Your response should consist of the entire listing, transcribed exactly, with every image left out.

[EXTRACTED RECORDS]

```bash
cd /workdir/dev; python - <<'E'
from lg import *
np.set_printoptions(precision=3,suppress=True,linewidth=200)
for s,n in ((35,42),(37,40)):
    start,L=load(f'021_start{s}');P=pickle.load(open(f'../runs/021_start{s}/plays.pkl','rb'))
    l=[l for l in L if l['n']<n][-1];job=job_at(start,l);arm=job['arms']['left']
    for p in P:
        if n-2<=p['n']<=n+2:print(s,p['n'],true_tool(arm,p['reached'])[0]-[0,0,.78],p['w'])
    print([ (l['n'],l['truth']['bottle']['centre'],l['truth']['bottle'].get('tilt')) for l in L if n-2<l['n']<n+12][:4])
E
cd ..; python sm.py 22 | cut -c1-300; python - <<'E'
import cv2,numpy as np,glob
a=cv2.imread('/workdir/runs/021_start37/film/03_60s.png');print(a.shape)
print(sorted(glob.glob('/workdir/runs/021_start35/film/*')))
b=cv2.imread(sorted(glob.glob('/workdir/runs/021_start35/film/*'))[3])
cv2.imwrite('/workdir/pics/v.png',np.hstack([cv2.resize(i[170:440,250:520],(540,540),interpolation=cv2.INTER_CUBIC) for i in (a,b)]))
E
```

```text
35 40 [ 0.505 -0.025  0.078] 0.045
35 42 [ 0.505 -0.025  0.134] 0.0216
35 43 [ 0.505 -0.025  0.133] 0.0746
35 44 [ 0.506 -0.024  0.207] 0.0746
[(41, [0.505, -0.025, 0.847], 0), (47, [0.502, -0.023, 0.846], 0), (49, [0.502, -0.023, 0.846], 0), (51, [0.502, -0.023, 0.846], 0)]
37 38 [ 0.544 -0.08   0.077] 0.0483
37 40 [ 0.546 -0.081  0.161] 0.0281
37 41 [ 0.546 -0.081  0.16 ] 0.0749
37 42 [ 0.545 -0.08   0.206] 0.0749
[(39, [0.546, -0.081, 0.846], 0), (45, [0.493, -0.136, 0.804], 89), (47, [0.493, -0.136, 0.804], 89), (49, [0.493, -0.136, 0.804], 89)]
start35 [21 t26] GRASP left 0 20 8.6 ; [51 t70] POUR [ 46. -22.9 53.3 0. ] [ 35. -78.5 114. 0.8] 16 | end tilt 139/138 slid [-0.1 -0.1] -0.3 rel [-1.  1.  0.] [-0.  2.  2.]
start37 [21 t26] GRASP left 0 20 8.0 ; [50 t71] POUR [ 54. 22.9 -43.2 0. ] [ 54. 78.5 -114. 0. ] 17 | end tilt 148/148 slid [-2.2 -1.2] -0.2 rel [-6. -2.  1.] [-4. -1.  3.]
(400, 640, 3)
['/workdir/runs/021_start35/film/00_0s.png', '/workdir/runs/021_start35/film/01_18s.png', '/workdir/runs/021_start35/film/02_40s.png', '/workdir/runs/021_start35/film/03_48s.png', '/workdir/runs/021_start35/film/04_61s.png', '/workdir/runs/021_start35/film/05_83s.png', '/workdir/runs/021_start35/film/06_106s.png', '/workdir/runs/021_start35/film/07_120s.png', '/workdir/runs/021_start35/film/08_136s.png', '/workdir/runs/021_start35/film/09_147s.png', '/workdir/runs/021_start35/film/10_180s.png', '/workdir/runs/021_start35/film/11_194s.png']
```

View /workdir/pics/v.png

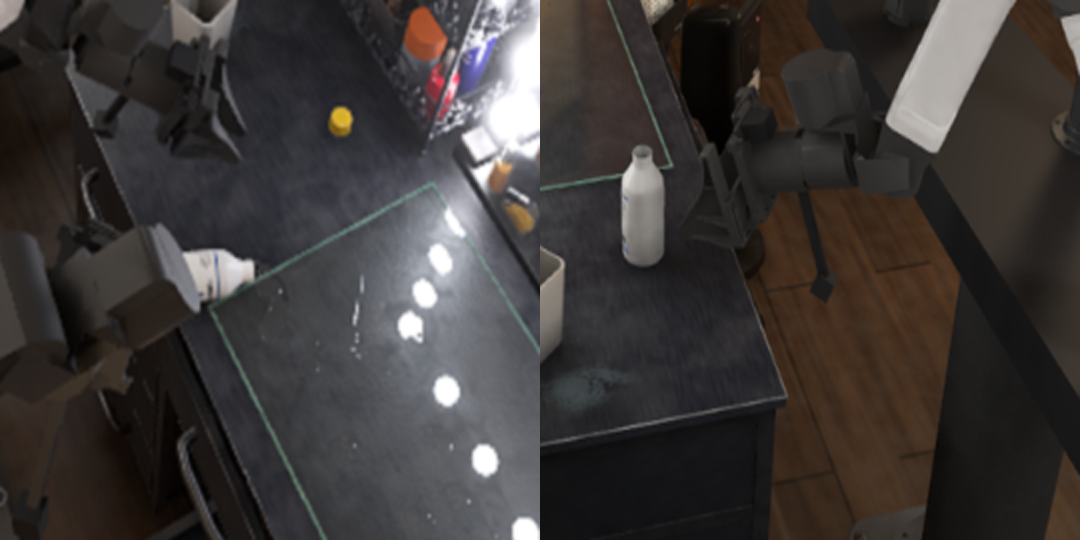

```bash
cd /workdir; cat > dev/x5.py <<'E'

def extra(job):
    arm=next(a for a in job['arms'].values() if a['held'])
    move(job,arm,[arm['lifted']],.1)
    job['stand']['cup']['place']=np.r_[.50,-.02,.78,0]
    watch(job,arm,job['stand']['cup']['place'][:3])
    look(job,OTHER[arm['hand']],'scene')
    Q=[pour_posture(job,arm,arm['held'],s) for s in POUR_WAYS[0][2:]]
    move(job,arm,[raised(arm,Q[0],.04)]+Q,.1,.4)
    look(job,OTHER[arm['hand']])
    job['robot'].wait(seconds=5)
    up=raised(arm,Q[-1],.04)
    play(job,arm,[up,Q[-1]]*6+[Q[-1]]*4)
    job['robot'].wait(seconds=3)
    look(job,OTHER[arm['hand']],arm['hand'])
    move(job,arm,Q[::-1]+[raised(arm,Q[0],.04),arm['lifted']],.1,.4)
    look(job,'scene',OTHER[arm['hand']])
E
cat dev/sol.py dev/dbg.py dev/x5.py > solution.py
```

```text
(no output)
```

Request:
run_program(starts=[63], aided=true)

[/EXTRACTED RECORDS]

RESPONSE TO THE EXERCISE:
```bash
cd /workdir/dev; python - <<'E'
from lg import *
np.set_printoptions(precision=3,suppress=True,linewidth=200)
for s,n in ((35,42),(37,40)):
    start,L=load(f'021_start{s}');P=pickle.load(open(f'../runs/021_start{s}/plays.pkl','rb'))
    l=[l for l in L if l['n']<n][-1];job=job_at(start,l);arm=job['arms']['left']
    for p in P:
        if n-2<=p['n']<=n+2:print(s,p['n'],true_tool(arm,p['reached'])[0]-[0,0,.78],p['w'])
    print([ (l['n'],l['truth']['bottle']['centre'],l['truth']['bottle'].get('tilt')) for l in L if n-2<l['n']<n+12][:4])
E
cd ..; python sm.py 22 | cut -c1-300; python - <<'E'
import cv2,numpy as np,glob
a=cv2.imread('/workdir/runs/021_start37/film/03_60s.png');print(a.shape)
print(sorted(glob.glob('/workdir/runs/021_start35/film/*')))
b=cv2.imread(sorted(glob.glob('/workdir/runs/021_start35/film/*'))[3])
cv2.imwrite('/workdir/pics/v.png',np.hstack([cv2.resize(i[170:440,250:520],(540,540),interpolation=cv2.INTER_CUBIC) for i in (a,b)]))
E
```

```text
35 40 [ 0.505 -0.025  0.078] 0.045
35 42 [ 0.505 -0.025  0.134] 0.0216
35 43 [ 0.505 -0.025  0.133] 0.0746
35 44 [ 0.506 -0.024  0.207] 0.0746
[(41, [0.505, -0.025, 0.847], 0), (47, [0.502, -0.023, 0.846], 0), (49, [0.502, -0.023, 0.846], 0), (51, [0.502, -0.023, 0.846], 0)]
37 38 [ 0.544 -0.08   0.077] 0.0483
37 40 [ 0.546 -0.081  0.161] 0.0281
37 41 [ 0.546 -0.081  0.16 ] 0.0749
37 42 [ 0.545 -0.08   0.206] 0.0749
[(39, [0.546, -0.081, 0.846], 0), (45, [0.493, -0.136, 0.804], 89), (47, [0.493, -0.136, 0.804], 89), (49, [0.493, -0.136, 0.804], 89)]
start35 [21 t26] GRASP left 0 20 8.6 ; [51 t70] POUR [ 46. -22.9 53.3 0. ] [ 35. -78.5 114. 0.8] 16 | end tilt 139/138 slid [-0.1 -0.1] -0.3 rel [-1.  1.  0.] [-0.  2.  2.]
start37 [21 t26] GRASP left 0 20 8.0 ; [50 t71] POUR [ 54. 22.9 -43.2 0. ] [ 54. 78.5 -114. 0. ] 17 | end tilt 148/148 slid [-2.2 -1.2] -0.2 rel [-6. -2.  1.] [-4. -1.  3.]
(400, 640, 3)
['/workdir/runs/021_start35/film/00_0s.png', '/workdir/runs/021_start35/film/01_18s.png', '/workdir/runs/021_start35/film/02_40s.png', '/workdir/runs/021_start35/film/03_48s.png', '/workdir/runs/021_start35/film/04_61s.png', '/workdir/runs/021_start35/film/05_83s.png', '/workdir/runs/021_start35/film/06_106s.png', '/workdir/runs/021_start35/film/07_120s.png', '/workdir/runs/021_start35/film/08_136s.png', '/workdir/runs/021_start35/film/09_147s.png', '/workdir/runs/021_start35/film/10_180s.png', '/workdir/runs/021_start35/film/11_194s.png']
```

View /workdir/pics/v.png


```bash
cd /workdir; cat > dev/x5.py <<'E'

def extra(job):
    arm=next(a for a in job['arms'].values() if a['held'])
    move(job,arm,[arm['lifted']],.1)
    job['stand']['cup']['place']=np.r_[.50,-.02,.78,0]
    watch(job,arm,job['stand']['cup']['place'][:3])
    look(job,OTHER[arm['hand']],'scene')
    Q=[pour_posture(job,arm,arm['held'],s) for s in POUR_WAYS[0][2:]]
    move(job,arm,[raised(arm,Q[0],.04)]+Q,.1,.4)
    look(job,OTHER[arm['hand']])
    job['robot'].wait(seconds=5)
    up=raised(arm,Q[-1],.04)
    play(job,arm,[up,Q[-1]]*6+[Q[-1]]*4)
    job['robot'].wait(seconds=3)
    look(job,OTHER[arm['hand']],arm['hand'])
    move(job,arm,Q[::-1]+[raised(arm,Q[0],.04),arm['lifted']],.1,.4)
    look(job,'scene',OTHER[arm['hand']])
E
cat dev/sol.py dev/dbg.py dev/x5.py > solution.py
```

```text
(no output)
```

Request:
run_program(starts=[63], aided=true)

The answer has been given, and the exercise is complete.